From: [email protected]
Date: Thu, 16 May 2013 20:51:32 -0700
Subject: Re: [Discuss-gnuradio] Question about UHD driver
To: [email protected]
CC: [email protected]

There is no need to create multiple copies. The consuming blocks are
each given a pointer to the same data, and the memory is not freed until
all the consuming blocks indicate they are done with it.

Matt

On Thu, May 16, 2013 at 11:00 AM, Mark McCarron
[email protected] wrote:

I am wondering if the UHD driver has the ability to create multiple
copies of the stream in memory???

Let’s say I have a flow-graph that has two branches, the first pushes
complex data to an FFT, whereas the second demodulates a portion of that
data into AM.

Does the driver supply a single stream, which is then copied by the
application? Or does it create two copies of the stream and allow each
branch of the flow-graph to manipulate the data via pointers?

I’m digging into DMA to see if this is possible, I would be surprised if
there was a limitation here.

Regards,

Mark McCarron

Discuss-gnuradio mailing list

[email protected]

https://lists.gnu.org/mailman/listinfo/discuss-gnuradio

Are you saying that it is better to always make copies of the data
rather
than just make copies when you need them?

In any case, I think you misunderstand both how GNU Radio works and how
UHD
interacts with it. UHD provides a single copy of data to GNU Radio for
two reasons – first, that is the most efficient thing to do, and
second,
UHD can’t possibly know what GNU Radio plans to do with the data. GNU
Radio passes pointers of the data to every block that needs it. Blocks
are
not allowed to modify their inputs, only their outputs. This is
fundamental to how GNU Radio operates.

Matt

Hi Mark,

for currently available UHD devices with high bandwidth, data comes into
the host computer via a gigabit ethernet controller (or USB).
UHD basically talks to the kernel and uses the data provided by the
network card driver/network stack; therefore, UHD specifies a layer
built upon hardware drivers, it does not copy the data from the NIC
itself.
(Same applies for USB controllers)
So unless you start rewriting Gigabit Ethernet card hardware drivers,
there’s no way to get the same hardware data into the host system via
multiple DMA calls with the same origin.

Greetings,
Marcus

Am 17.05.2013 06:40, schrieb Mark McCarron:

Matt,

My area of research is DSP and massive parallelism. Given the structure
of GNU Radio, it is possible to know what data is required upfront.
This opens up the possibility of a performance boost. I know how
GNURadio works, it was discussed earlier when I raised this question.
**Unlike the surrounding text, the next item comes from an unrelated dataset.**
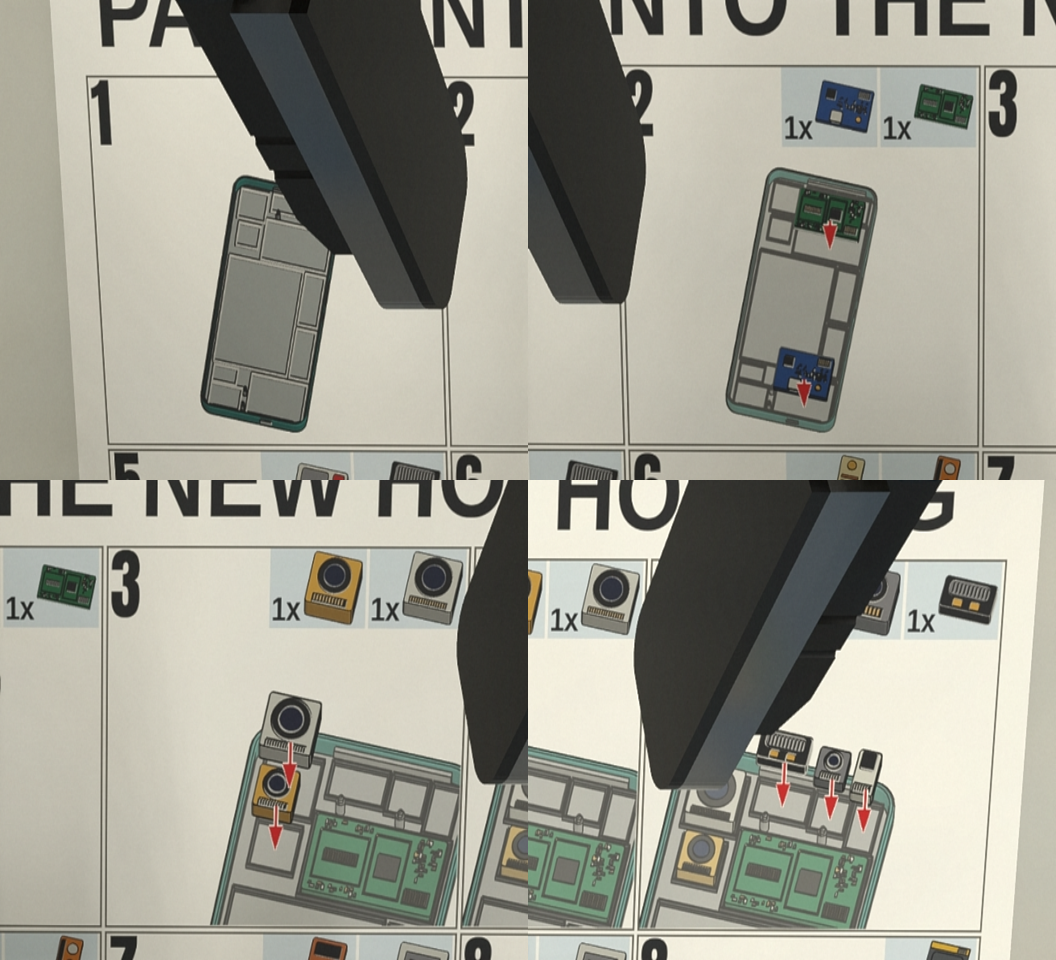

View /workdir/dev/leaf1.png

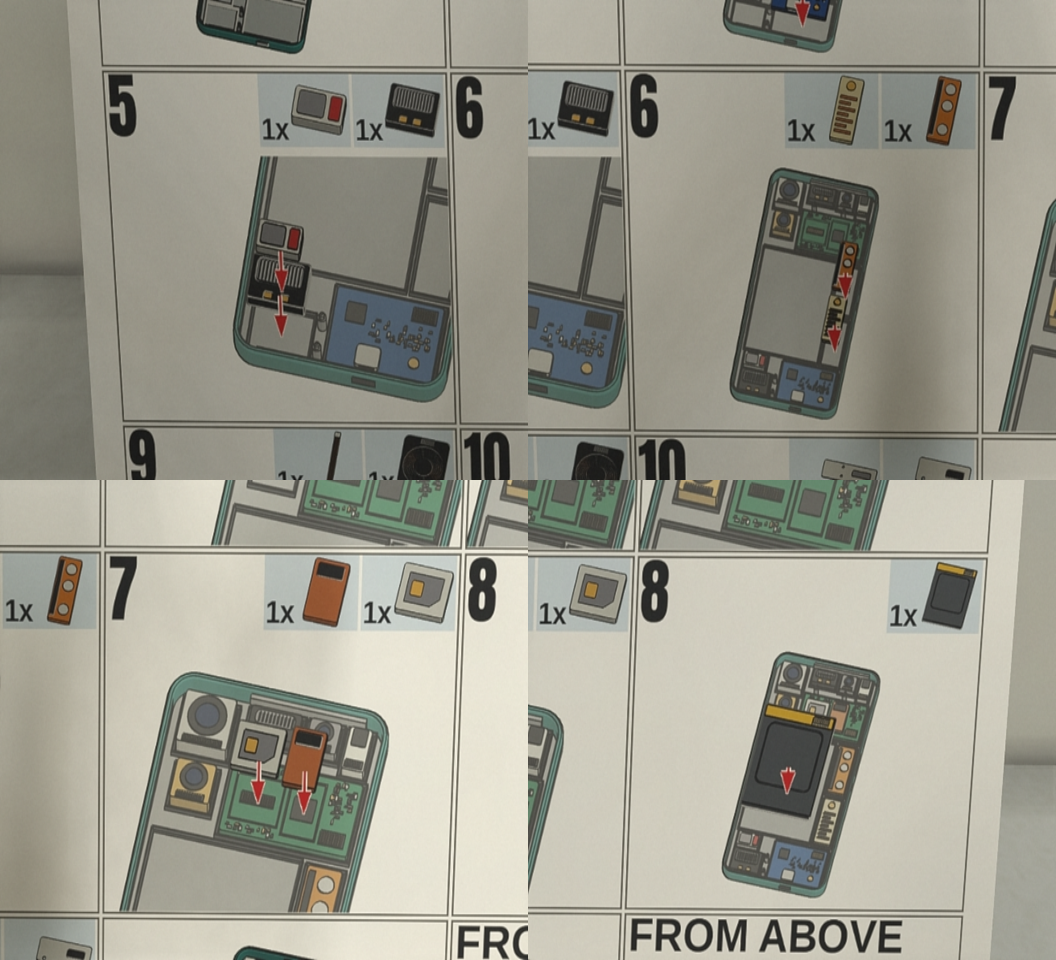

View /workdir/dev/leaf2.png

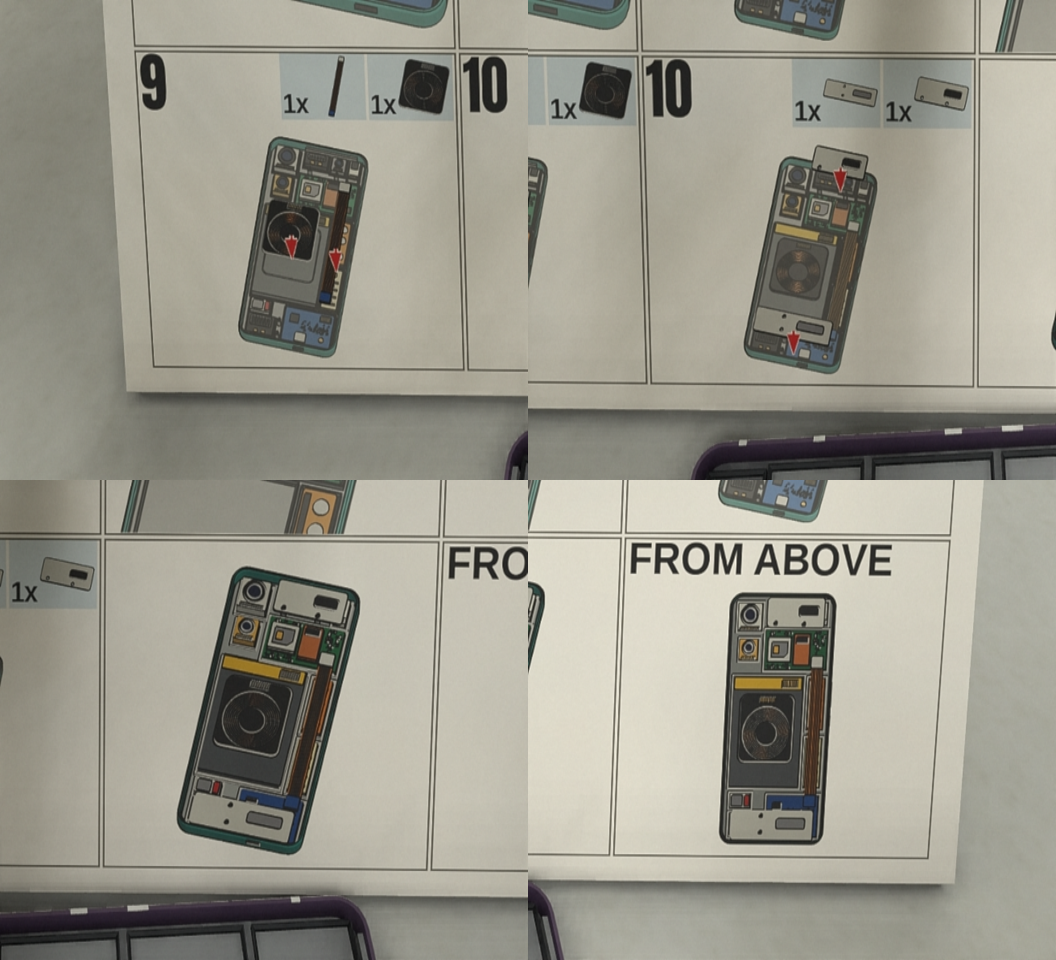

There is a different way though. Lets assume we have two branches
coming from the source. The first is going to an FFT, the second to
some form of flow-graph that performs functions on the IQ stream. Also,
we don’t want the changes we make to the IQ stream to be reflected in
the FFT.

Now, we can approach this several ways:

1. Serial - Send the data first to FFT, then to the second portion of
   the flow-graph.
2. Parallel (memcopy) - Copy the data in memory, provide one to the FFT
   and the other to the IQ flow-graph.
3. Parallel (DMA/Driver) - Driver duplicates the data in memory
   according to the needs of the program. This is not a memcopy, but a
   true parallel creation as the stream is extracted from the wire.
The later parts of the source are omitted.